In conclusion, reactive plasticity appears to play a central role in engraving the long-term deleterious sequels of seizures. The data on TLE and kainate provide a reliable basis for a general scenario of the events triggered after an insult. The plasticity of the nervous system, which constitutes one of the most fundamental features of neurons and networks, provides evidence of the important events in the generation of seizures by an epileptic network.

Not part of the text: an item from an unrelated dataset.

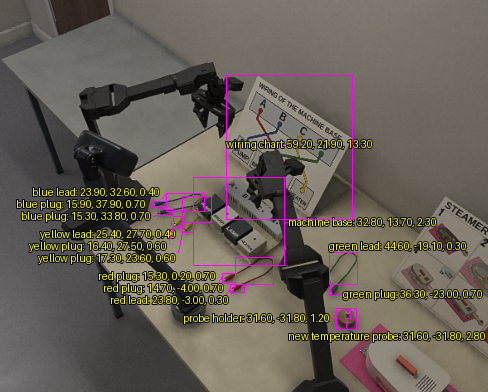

Since sprouting also is observed in other disorders, studies on the mechanisms of TLE and the development of novel therapies can only be performed in genuinely chronically epileptic animal models. Models using tissues acutely rendered seizure prone by short-acting convulsive drugs do not take into account the unique properties of epileptic networks and thus, are not necessarily informative in respect to the chronic property of epilepsies. Kainate receptor-mediated signals (particularly the GluR6 subunit-containing receptors) that appear to intervene significantly in developing and epileptic networks may be targets for antiepileptic drug investigations. The debate regarding whether or not seizures beget seizures exemplifies how epilepsy studies enable major advances in understanding brain operation and integrative functions.